Kalau ditanya apa aset paling berharga di crypto, kebanyakan orang mungkin bakal jawab Bitcoin, Ethereum, atau portfolio yang mereka pegang.

Tapi semakin lama gua ngamatin aktivitas on-chain, semakin sering gua mikir kalau ada sesuatu yang nilainya bahkan lebih besar dari itu.

Jejak data wallet.

Karena setiap kali seseorang berinteraksi di blockchain, mereka sebenarnya meninggalkan informasi. Bukan cuma soal saldo atau transaksi, tapi juga pola berpikir, kebiasaan trading, dan cara mereka mengambil keputusan.

Semakin aktif sebuah wallet, semakin lengkap juga cerita yang bisa dibaca dari data tersebut.

Yang menarik, banyak orang sangat hati-hati menjaga private key mereka. Tapi di saat yang sama, mereka tanpa sadar membiarkan pola aktivitasnya terbuka untuk dianalisis siapa saja.

Padahal buat sebagian pihak, data itu jauh lebih berharga daripada aset yang ada di dalam wallet.

Karena aset bisa berpindah tangan.

Tapi pola perilaku bisa digunakan berulang kali.

Makanya sekarang muncul berbagai tools yang fokus memantau wallet tertentu. Ada yang mencari whale movement. Ada yang melacak trader profitabel. Ada juga yang mencoba memprediksi langkah berikutnya hanya dari histori aktivitas sebelumnya.

Dan semakin canggih sistem yang muncul, semakin besar pula nilai dari data yang ditinggalkan pengguna setiap hari.

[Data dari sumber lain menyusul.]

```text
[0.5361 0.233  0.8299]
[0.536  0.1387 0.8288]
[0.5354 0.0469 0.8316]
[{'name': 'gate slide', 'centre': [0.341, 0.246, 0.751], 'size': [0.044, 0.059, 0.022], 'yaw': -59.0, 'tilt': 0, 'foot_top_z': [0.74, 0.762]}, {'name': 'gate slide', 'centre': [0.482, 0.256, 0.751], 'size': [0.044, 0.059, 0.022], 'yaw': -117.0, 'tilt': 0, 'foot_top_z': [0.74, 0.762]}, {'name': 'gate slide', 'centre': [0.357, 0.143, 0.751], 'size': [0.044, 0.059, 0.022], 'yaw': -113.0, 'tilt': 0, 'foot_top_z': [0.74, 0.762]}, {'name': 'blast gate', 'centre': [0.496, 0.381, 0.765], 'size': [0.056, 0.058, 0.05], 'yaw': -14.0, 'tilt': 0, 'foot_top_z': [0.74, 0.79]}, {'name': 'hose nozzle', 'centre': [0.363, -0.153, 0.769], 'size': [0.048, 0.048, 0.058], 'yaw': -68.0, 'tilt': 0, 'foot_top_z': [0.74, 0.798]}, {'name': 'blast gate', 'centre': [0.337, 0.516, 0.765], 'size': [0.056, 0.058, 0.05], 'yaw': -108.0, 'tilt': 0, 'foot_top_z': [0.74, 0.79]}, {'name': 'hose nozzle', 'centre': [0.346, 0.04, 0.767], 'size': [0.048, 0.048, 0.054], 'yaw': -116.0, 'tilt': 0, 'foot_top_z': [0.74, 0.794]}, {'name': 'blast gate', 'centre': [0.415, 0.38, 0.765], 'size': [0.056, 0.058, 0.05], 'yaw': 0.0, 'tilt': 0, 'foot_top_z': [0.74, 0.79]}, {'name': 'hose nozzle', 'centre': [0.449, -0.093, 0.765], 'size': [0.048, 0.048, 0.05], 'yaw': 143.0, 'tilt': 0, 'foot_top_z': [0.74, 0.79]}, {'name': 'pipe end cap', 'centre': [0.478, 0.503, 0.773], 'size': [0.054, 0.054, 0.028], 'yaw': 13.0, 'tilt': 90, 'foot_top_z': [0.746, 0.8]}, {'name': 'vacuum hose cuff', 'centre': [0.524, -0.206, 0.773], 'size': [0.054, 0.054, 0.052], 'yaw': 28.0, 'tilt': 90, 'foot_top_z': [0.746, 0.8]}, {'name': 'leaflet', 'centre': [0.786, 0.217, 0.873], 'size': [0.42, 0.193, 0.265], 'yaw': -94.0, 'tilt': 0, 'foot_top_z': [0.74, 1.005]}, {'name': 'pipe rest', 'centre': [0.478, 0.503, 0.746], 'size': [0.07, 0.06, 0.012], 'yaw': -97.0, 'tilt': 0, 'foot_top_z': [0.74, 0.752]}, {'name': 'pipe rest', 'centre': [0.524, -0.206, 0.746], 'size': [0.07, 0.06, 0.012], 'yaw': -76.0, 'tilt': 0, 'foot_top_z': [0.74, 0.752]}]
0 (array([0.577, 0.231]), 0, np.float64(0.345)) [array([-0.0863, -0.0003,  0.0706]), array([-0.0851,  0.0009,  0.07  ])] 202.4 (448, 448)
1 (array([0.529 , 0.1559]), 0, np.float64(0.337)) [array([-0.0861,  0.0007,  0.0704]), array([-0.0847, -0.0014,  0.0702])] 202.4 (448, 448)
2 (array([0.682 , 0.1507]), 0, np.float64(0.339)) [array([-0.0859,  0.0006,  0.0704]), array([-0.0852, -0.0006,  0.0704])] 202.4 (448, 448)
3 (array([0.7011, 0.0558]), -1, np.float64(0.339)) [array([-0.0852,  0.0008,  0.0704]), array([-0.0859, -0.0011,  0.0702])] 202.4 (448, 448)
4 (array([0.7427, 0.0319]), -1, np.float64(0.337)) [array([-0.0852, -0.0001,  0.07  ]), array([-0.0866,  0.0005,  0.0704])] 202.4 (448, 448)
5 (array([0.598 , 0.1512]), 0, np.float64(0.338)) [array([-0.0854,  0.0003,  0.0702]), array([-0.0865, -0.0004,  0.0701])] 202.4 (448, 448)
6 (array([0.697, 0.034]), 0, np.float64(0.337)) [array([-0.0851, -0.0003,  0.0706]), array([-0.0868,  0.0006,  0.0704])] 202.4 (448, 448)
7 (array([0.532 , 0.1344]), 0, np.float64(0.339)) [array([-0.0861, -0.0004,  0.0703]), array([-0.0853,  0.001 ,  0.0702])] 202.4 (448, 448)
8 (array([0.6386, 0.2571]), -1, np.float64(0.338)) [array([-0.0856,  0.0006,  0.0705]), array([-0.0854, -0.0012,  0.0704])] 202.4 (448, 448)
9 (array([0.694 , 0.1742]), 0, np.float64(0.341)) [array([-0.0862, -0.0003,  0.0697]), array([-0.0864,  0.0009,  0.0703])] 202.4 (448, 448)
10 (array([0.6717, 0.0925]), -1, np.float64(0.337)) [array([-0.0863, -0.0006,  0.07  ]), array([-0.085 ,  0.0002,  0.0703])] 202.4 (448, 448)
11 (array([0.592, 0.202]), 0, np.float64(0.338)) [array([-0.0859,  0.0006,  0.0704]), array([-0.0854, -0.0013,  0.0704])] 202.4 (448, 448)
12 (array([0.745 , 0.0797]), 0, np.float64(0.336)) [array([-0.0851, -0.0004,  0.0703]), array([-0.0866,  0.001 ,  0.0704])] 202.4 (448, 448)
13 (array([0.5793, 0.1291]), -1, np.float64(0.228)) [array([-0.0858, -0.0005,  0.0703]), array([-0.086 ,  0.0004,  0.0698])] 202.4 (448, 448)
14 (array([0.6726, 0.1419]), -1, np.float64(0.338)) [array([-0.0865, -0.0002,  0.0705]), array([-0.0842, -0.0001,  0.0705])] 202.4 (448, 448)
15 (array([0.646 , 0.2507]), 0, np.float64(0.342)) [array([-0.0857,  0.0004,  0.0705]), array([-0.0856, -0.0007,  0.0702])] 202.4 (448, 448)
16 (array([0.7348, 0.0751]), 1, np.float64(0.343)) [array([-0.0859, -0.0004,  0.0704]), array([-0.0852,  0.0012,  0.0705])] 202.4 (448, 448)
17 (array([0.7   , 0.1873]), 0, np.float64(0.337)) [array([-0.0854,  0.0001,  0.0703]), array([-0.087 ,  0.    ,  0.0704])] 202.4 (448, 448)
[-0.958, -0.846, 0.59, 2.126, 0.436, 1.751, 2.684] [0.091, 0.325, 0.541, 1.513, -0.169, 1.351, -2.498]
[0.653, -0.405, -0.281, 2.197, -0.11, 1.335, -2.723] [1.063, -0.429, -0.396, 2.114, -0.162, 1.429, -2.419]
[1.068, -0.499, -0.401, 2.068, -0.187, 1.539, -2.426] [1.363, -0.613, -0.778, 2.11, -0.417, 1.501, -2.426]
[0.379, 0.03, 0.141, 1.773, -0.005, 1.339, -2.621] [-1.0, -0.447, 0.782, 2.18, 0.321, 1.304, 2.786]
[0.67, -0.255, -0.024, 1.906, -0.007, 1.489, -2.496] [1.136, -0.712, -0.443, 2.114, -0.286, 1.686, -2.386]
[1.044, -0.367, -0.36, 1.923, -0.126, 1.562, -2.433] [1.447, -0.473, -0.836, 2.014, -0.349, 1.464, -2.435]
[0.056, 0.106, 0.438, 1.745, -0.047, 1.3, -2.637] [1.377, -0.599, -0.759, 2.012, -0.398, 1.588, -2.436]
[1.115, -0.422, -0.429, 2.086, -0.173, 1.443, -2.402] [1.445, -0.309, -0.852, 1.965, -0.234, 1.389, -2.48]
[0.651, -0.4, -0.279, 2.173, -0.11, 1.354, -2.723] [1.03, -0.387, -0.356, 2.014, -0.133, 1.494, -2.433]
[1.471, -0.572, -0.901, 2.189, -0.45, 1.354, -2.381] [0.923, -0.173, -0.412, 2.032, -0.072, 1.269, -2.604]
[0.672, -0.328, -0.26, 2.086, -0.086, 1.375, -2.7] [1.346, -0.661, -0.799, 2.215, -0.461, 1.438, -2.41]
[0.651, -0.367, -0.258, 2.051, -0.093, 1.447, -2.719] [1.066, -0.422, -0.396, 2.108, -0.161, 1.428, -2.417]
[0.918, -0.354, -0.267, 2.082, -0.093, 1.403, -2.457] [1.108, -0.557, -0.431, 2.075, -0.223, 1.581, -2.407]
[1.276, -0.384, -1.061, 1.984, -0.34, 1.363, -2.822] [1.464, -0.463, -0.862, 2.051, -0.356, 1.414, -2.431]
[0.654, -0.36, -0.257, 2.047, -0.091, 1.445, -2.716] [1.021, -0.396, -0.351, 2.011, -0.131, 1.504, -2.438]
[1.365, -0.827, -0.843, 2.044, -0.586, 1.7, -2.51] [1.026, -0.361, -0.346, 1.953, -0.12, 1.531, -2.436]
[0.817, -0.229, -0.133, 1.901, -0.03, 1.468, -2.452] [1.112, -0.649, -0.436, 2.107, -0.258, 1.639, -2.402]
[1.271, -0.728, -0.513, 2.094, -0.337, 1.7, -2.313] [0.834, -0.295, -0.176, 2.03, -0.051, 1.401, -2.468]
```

Di titik itu gua mulai ngerti kenapa pembahasan soal privasi mulai bergeser.

Bukan lagi cuma soal menyembunyikan transaksi.

Tapi soal mengontrol jejak informasi yang terus terbentuk dari aktivitas on-chain.

Karena mungkin di era blockchain modern, aset paling berharga bukan cuma apa yang ada di dalam wallet.

Tapi apa yang bisa dipelajari orang lain dari wallet tersebut.